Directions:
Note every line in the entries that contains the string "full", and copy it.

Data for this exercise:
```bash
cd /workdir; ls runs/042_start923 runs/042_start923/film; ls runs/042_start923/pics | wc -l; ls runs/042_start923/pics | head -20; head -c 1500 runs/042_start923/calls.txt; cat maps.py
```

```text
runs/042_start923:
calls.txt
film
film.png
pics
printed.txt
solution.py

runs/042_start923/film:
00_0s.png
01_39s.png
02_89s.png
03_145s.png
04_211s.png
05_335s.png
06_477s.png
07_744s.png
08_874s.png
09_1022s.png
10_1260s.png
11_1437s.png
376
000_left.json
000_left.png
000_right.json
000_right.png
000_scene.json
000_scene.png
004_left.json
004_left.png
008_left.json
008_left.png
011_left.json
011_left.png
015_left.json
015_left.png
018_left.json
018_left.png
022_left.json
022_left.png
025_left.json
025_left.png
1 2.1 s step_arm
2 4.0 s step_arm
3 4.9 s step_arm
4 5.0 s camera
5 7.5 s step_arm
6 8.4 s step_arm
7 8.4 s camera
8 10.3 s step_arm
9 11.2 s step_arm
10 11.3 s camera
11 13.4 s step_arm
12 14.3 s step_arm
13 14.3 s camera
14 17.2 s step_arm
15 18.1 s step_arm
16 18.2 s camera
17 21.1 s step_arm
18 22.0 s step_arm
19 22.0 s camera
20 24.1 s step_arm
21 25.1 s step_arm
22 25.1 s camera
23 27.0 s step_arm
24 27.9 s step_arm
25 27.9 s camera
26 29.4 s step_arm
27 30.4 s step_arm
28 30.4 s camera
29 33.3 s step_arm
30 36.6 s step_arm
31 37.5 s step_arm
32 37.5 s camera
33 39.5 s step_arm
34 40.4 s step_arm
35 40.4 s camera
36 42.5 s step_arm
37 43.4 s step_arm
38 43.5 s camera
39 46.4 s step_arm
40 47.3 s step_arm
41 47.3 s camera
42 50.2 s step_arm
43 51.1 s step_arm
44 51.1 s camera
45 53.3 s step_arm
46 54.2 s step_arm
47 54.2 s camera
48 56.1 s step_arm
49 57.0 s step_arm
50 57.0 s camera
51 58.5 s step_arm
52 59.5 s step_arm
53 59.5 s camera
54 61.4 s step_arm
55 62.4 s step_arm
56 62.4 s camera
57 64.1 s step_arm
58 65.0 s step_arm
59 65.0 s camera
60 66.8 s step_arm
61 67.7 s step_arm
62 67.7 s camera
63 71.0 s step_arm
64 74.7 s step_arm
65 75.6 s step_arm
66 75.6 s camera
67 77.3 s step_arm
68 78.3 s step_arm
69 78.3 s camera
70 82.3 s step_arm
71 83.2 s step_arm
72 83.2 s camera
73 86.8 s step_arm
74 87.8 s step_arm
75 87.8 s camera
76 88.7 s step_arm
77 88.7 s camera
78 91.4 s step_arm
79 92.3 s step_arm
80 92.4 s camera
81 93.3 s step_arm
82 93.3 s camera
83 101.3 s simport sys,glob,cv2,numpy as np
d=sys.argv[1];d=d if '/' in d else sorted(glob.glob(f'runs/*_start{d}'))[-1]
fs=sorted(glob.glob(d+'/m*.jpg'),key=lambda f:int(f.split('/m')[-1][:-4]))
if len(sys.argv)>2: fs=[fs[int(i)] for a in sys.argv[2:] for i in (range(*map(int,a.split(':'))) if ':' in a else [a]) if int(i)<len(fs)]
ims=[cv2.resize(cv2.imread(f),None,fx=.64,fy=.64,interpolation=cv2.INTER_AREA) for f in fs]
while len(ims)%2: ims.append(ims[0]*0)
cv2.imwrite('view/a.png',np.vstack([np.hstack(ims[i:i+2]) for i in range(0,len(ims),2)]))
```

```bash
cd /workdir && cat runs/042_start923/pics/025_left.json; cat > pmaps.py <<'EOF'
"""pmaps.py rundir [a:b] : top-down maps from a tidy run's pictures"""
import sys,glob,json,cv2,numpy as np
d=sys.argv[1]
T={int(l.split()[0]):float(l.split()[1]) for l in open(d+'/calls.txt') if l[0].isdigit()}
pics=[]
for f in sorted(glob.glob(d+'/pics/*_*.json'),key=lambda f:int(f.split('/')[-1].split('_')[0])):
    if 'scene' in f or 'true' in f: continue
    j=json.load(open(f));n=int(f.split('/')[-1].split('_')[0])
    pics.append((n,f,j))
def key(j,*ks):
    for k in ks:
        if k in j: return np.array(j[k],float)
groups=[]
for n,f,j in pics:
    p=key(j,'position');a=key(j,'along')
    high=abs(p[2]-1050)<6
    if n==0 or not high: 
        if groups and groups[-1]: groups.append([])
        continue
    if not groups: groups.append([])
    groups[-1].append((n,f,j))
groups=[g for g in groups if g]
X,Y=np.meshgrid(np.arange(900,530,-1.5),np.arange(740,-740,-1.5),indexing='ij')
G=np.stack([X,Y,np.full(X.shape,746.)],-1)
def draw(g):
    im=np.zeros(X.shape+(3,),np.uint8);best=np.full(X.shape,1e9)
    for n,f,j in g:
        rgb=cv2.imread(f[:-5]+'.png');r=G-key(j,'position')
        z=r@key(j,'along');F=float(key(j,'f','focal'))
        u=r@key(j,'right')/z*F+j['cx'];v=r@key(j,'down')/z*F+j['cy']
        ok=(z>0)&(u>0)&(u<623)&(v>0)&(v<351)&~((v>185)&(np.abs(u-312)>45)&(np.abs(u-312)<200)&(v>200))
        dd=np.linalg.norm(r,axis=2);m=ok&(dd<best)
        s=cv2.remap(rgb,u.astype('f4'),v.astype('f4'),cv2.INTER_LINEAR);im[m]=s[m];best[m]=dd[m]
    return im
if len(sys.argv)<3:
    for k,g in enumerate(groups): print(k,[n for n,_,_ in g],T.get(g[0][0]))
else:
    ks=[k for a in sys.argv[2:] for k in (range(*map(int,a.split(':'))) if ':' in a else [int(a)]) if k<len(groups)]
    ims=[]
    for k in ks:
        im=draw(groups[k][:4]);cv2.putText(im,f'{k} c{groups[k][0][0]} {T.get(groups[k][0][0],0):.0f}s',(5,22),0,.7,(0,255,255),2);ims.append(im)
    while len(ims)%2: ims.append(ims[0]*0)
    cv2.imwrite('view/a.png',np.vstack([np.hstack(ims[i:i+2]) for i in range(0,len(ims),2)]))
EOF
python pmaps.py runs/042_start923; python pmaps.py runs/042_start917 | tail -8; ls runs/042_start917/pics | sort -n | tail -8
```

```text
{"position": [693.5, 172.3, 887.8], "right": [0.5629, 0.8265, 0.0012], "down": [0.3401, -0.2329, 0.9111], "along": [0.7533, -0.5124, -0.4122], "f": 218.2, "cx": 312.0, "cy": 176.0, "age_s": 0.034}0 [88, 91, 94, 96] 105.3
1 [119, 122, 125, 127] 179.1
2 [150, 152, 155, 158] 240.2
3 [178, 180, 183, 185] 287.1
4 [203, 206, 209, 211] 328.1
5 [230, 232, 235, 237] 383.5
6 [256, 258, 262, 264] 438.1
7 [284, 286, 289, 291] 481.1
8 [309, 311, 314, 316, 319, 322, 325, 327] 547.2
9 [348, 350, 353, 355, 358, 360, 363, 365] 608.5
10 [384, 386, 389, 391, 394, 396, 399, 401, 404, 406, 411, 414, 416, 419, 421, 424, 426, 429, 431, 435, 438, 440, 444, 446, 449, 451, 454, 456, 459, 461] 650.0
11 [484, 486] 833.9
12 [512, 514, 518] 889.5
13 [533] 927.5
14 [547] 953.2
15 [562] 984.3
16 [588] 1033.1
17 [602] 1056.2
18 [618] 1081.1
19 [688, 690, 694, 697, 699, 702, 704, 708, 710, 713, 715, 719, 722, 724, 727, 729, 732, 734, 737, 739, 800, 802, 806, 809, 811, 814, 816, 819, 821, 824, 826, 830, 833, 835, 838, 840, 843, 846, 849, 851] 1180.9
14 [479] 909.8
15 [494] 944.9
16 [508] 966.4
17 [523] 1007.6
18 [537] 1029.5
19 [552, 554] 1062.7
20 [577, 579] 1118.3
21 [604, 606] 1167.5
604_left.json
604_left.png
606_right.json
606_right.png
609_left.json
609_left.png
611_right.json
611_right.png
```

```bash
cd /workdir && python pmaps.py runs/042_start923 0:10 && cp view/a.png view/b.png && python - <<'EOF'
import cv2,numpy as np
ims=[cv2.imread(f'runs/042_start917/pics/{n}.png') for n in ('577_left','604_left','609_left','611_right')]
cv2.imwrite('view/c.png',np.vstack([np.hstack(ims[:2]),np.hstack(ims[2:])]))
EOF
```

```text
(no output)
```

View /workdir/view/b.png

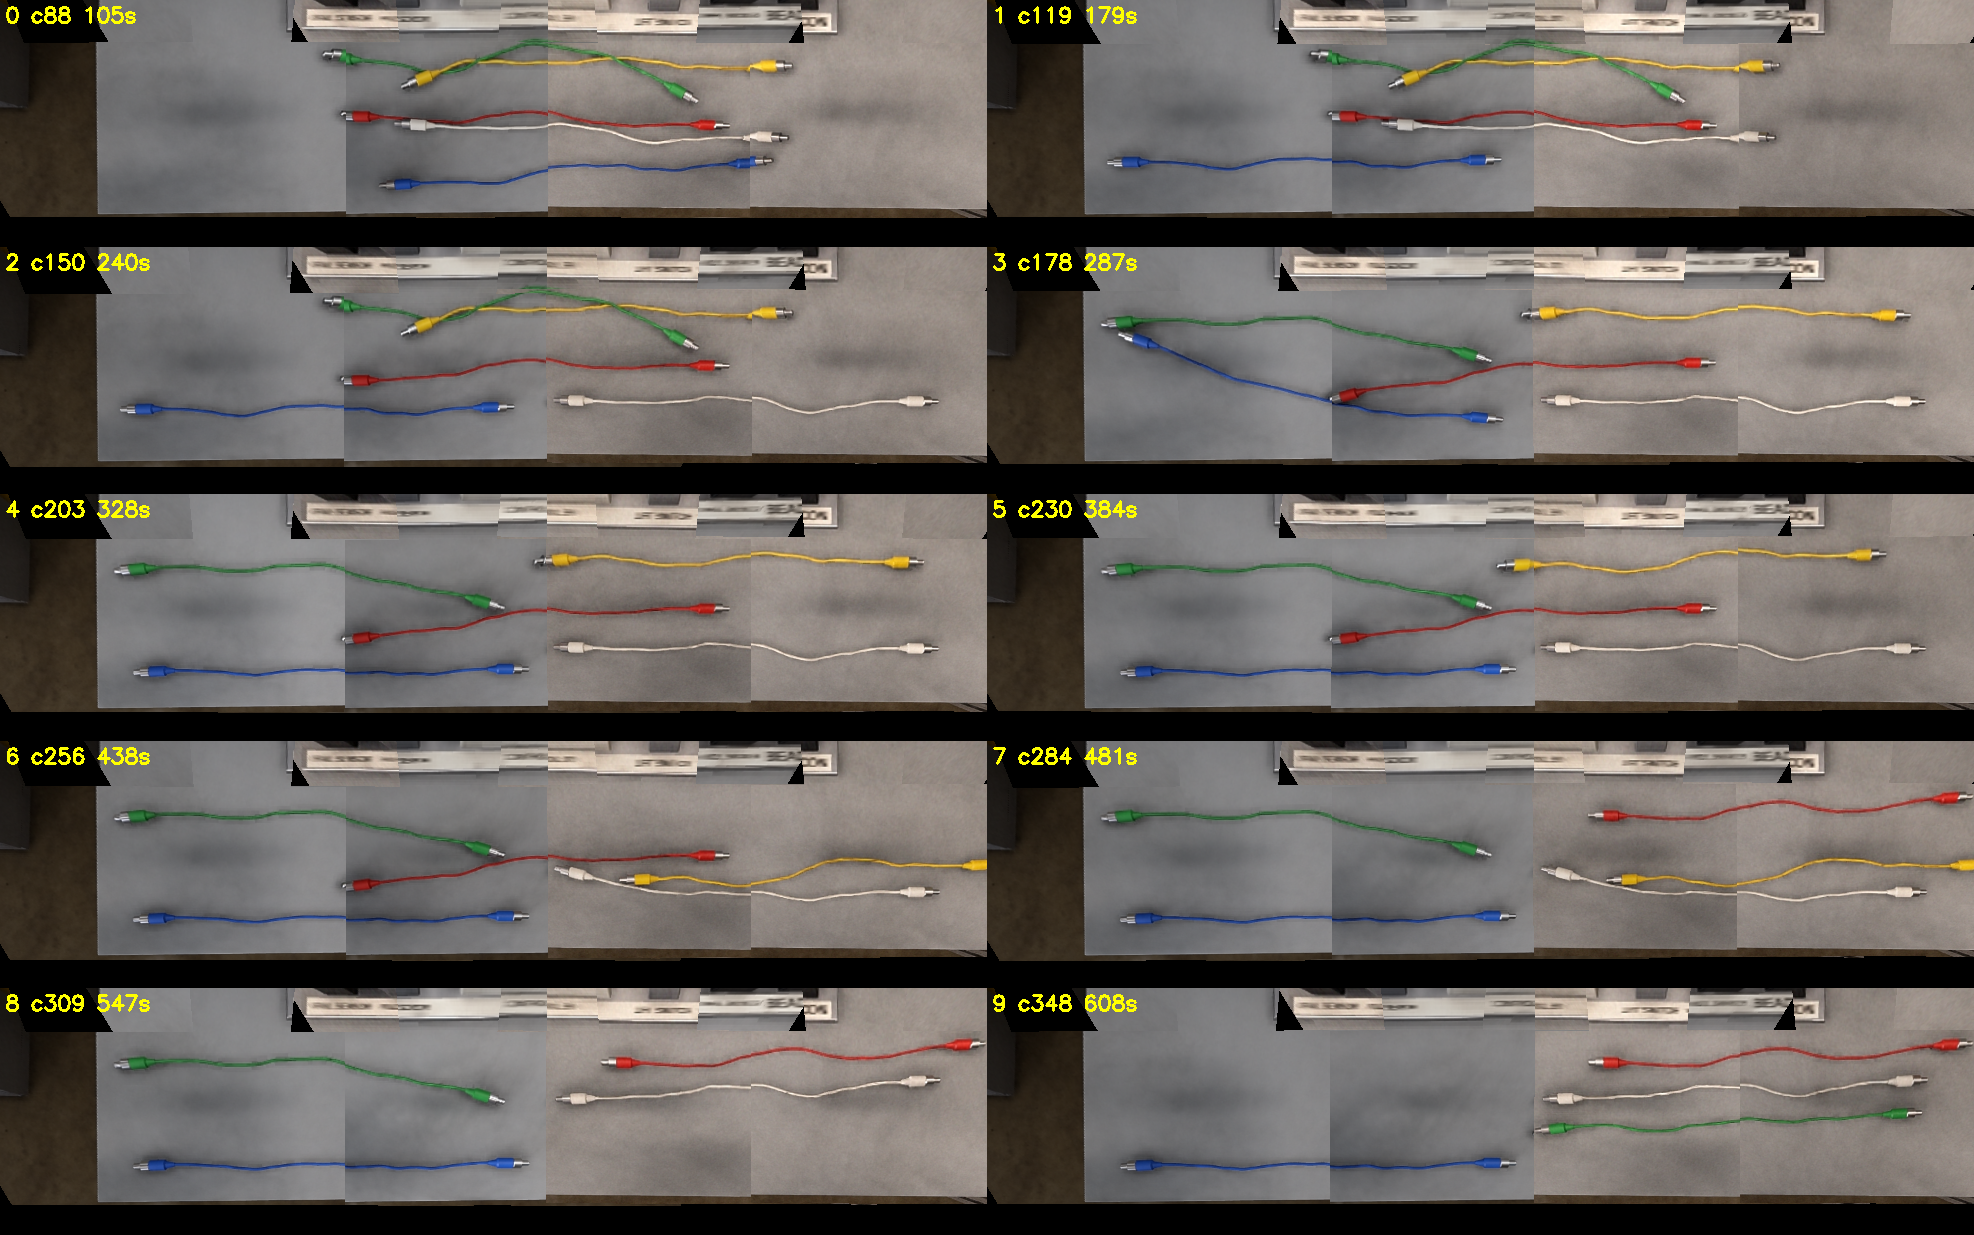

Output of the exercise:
G=np.stack([X,Y,np.full(X.shape,746.)],-1)
    im=np.zeros(X.shape+(3,),np.uint8);best=np.full(X.shape,1e9)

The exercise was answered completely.